On the 20th of November, 1860, he was appointed to the high position of Superintendent of the Military Academy at West Point, but, owing to complicated events then darkening more and more our political horizon, and of which it is not now our purpose to speak, he only filled the position during a few days. He resigned his commission in the army of the United States in February, 1861; and on the 1st of March of that year entered the Confederate service, with the rank of brigadier-general.

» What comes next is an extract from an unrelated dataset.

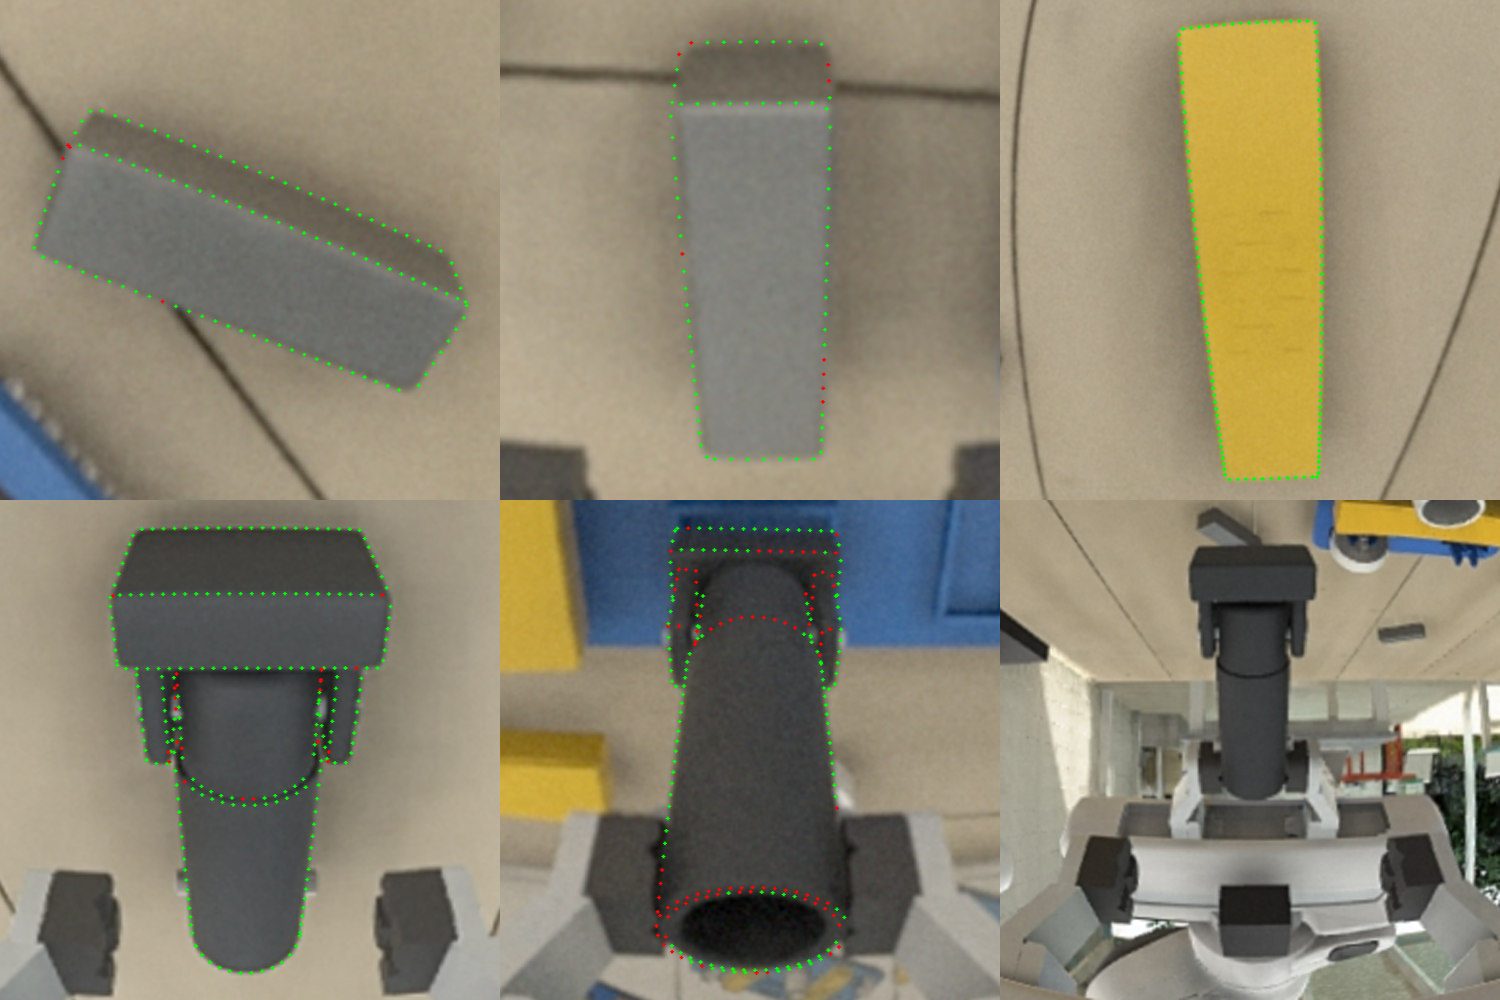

From that eventful period to the close of the war he was ever in the van—active, self-sacrificing, vigilant, and bold. He displayed great forethought in his extensive views. He was masterly in his manner of handling troops and of leading them on to victory on the battle-field; and his record of strategic ability and engineering skill has made him immortal in the annals of war. Had more of his farsighted suggestions been heeded, the cause for which he fought would not, perhaps, be known to-day under the mournful —though, to us, erroneous—appellation of ‘the Lost Cause.’

His defense of the city and harbor of Charleston—unquestionably the most scientific, complete, and perfect of all defences devised during the war—has been partially comprehended and appreciated among military engineers in Europe and at the North.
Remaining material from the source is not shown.